ABSTRACT
How to keep the spirit and dynamics of an entrepreneurial venture alive as it evolves into a large institution? A small number of African-owned banks have risen from early entrepreneurial beginnings to large scale operations with subsidiaries in international markets. This study explores how they further the spirit of entrepreneurship through fostering the intrapreneurial process, which is critical for producing the innovation that keeps established banks relevant in the emerging context of fintech. Based on qualitative research at the Nairobi-based Equity Bank, this paper explores how entrepreneurial structures can be fostered across large-scale international subsidiary networks. The findings suggest that strategic reinvention, subsidiary autonomy, new staff development, storytelling, exchange of good practice, and experimentation can all help sustain entrepreneurial spirit.
Disclosure statement
No potential conflict of interest was reported by the authors.
Notes on contributors
Christian Wolf (PhD) is a researcher at PEEP, where he also collaborates as Special Projects Coordinator on the SG4Africa project, which was co-founded by PEEP and the University of Johannesburg to explore informal savings groups. He was previously invited lecturer at ISCTE-Lisbon University Institute, where he taught Entrepreneurial Finance and International Finance. He received his PhD in Strategy and Entrepreneurship from ISCTE-Lisbon University Institute.

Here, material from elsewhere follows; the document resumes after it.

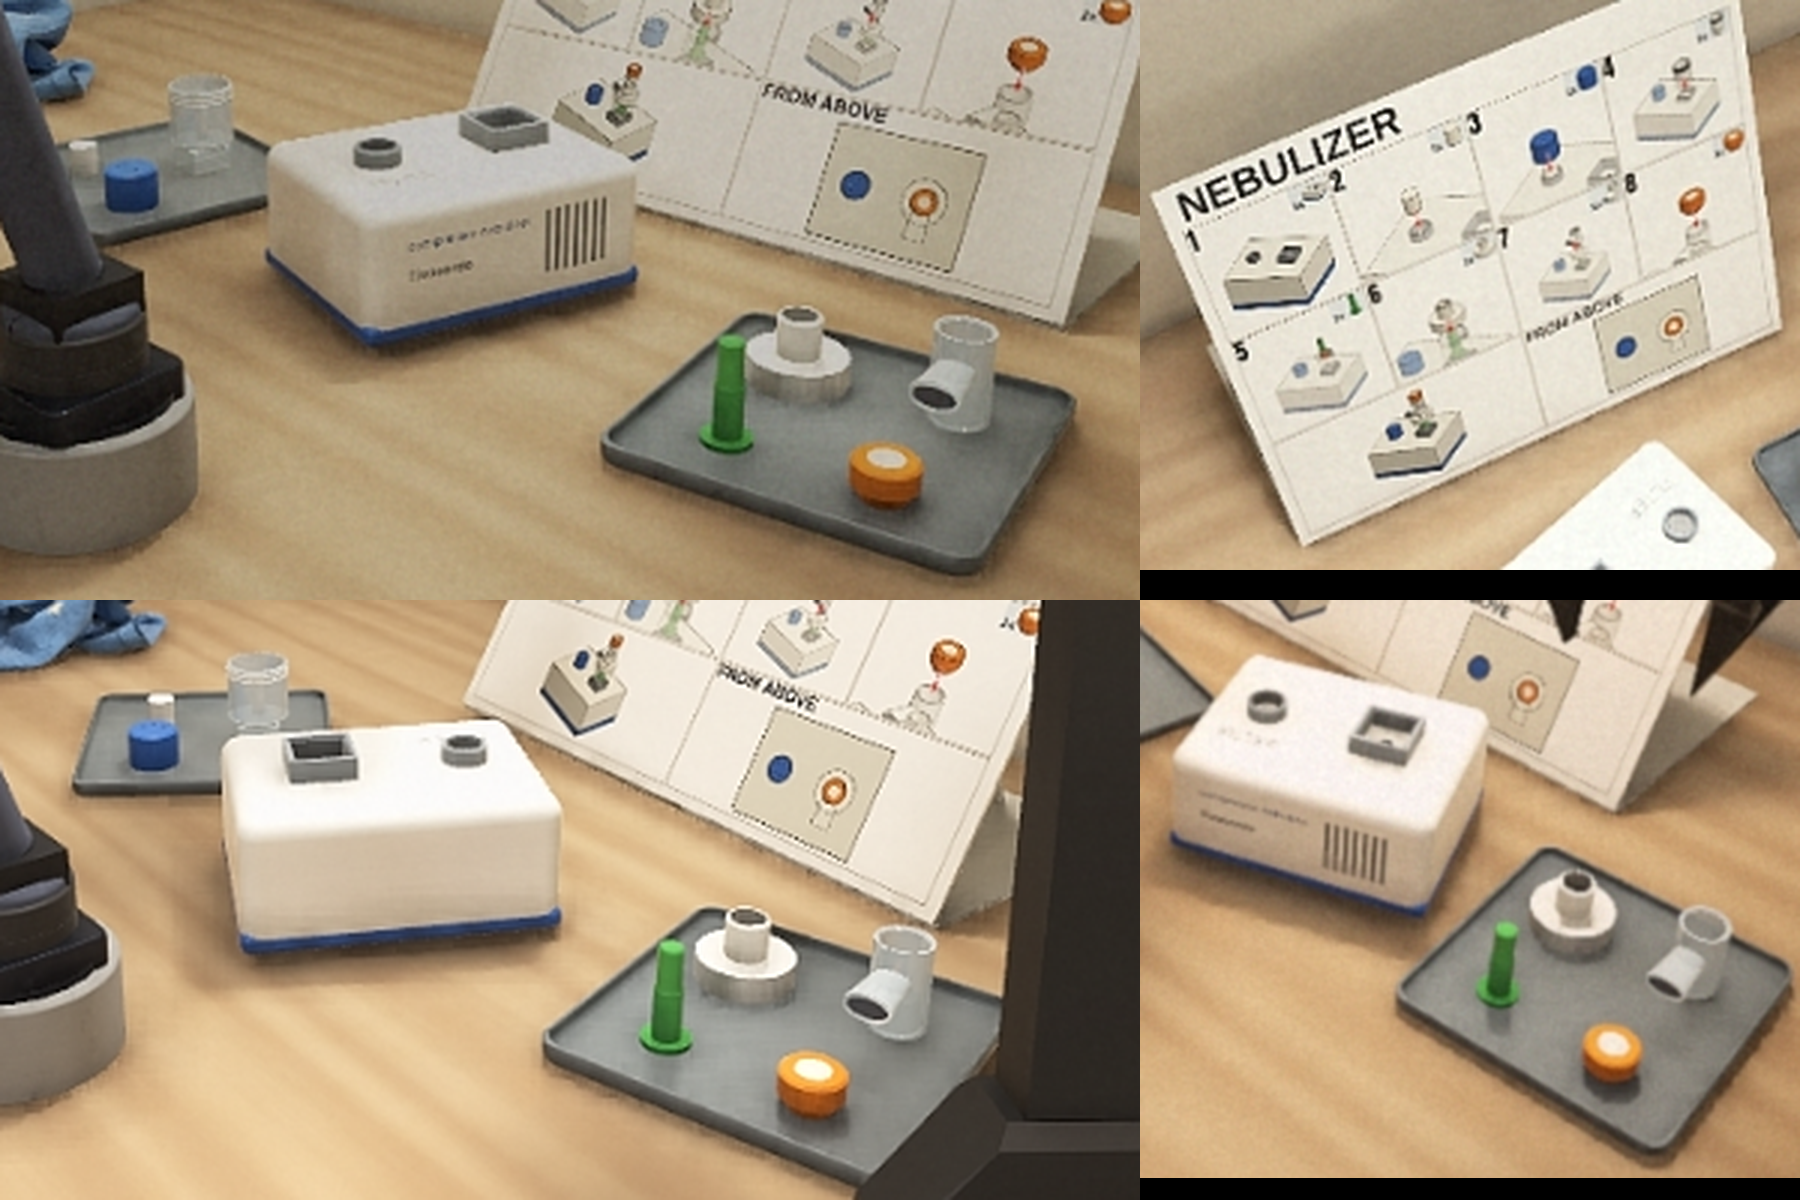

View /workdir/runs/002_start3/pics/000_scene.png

Dana T. Redford (PhD) is a Senior Fellow at the University of California, Berkeley and is the Founder and President of the NGO PEEP. Prof. Redford is an internationally recognized expert on entrepreneurship, innovation and public policy. He has worked as an expert for the US Department of Commerce, the European Commission, the OECD, the UN and various European and African governments. He is the co-founder and international co-coordinator of the SG4Africa project on informal savings groups.